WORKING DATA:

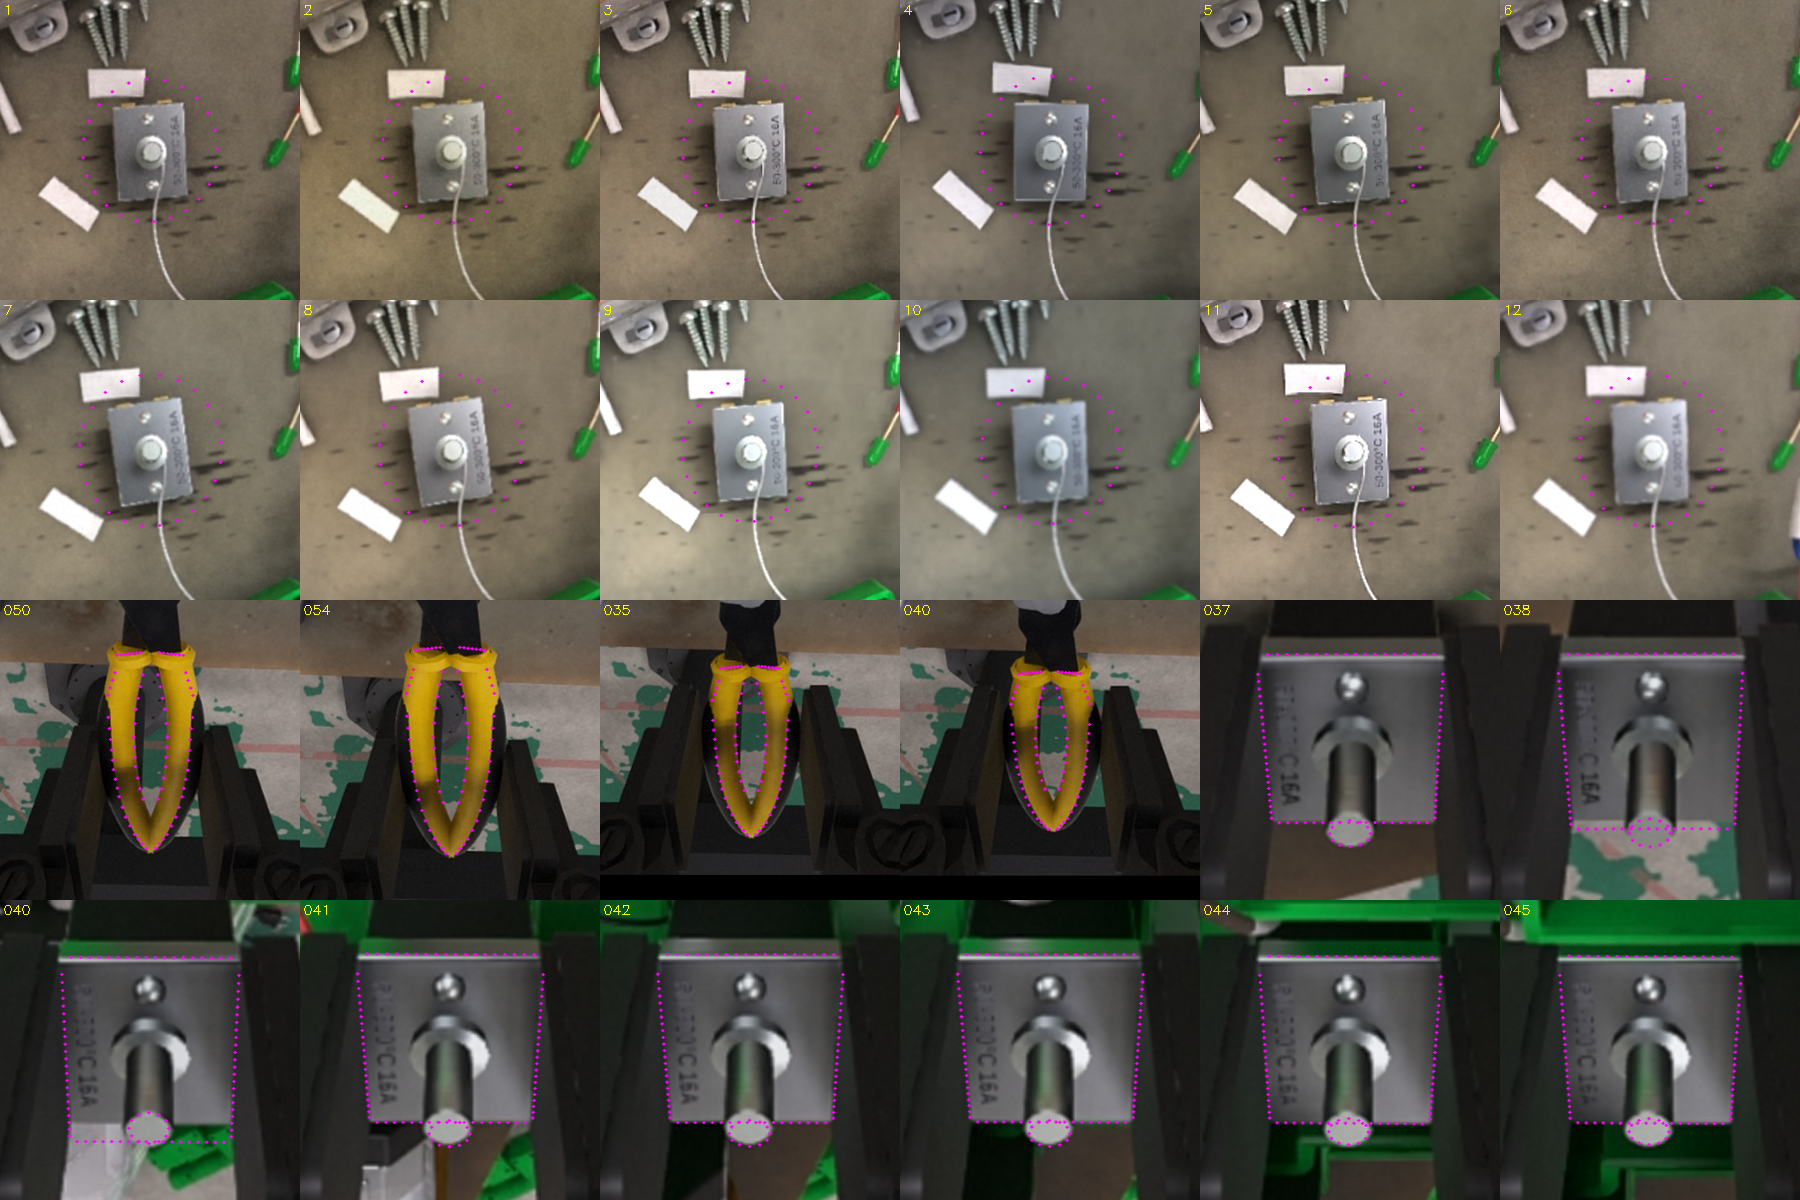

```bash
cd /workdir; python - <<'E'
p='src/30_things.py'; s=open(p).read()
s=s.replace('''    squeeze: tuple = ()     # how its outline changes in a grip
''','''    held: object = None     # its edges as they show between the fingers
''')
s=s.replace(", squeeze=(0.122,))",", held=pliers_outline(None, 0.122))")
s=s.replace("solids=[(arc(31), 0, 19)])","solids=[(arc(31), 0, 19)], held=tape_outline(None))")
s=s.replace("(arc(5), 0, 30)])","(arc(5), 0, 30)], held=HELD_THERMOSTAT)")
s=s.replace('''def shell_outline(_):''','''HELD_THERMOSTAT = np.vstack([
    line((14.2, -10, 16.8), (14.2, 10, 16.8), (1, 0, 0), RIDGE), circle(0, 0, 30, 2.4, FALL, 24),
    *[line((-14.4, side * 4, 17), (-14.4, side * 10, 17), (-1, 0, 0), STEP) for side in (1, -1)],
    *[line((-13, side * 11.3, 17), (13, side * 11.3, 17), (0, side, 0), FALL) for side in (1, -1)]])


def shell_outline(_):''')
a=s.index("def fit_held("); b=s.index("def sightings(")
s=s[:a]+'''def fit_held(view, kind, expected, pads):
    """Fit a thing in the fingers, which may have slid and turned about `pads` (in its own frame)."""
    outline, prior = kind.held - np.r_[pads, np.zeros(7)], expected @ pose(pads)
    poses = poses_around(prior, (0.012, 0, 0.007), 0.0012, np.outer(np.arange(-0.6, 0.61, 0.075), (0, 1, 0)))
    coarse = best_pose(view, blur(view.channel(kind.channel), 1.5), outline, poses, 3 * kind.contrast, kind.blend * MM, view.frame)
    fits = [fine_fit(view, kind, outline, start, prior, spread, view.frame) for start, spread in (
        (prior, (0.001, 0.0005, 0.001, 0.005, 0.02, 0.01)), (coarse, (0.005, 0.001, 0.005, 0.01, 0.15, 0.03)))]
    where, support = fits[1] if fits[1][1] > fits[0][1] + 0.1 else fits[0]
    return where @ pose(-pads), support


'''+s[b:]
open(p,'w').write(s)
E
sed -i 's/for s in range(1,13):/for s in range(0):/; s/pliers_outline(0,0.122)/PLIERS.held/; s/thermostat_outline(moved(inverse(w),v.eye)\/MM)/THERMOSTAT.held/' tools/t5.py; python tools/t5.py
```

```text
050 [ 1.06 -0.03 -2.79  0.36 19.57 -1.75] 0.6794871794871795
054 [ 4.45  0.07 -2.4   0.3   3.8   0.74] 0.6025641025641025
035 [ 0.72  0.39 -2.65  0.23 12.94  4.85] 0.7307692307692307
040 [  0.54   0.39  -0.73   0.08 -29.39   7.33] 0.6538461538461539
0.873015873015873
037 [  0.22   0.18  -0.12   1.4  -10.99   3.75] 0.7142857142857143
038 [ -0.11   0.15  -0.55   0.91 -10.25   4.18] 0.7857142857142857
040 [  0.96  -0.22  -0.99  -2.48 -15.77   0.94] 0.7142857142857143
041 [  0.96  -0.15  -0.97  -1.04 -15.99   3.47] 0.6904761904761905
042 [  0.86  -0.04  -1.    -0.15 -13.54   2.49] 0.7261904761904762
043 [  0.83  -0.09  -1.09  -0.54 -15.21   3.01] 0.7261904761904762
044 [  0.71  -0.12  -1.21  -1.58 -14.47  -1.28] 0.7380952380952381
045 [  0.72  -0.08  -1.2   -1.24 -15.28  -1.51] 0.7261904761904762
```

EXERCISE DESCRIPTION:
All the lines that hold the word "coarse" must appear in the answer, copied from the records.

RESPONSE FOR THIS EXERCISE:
    coarse = best_pose(view, blur(view.channel(kind.channel), 1.5), outline, poses, 3 * kind.contrast, kind.blend * MM, view.frame)
        (prior, (0.001, 0.0005, 0.001, 0.005, 0.02, 0.01)), (coarse, (0.005, 0.001, 0.005, 0.01, 0.15, 0.03)))]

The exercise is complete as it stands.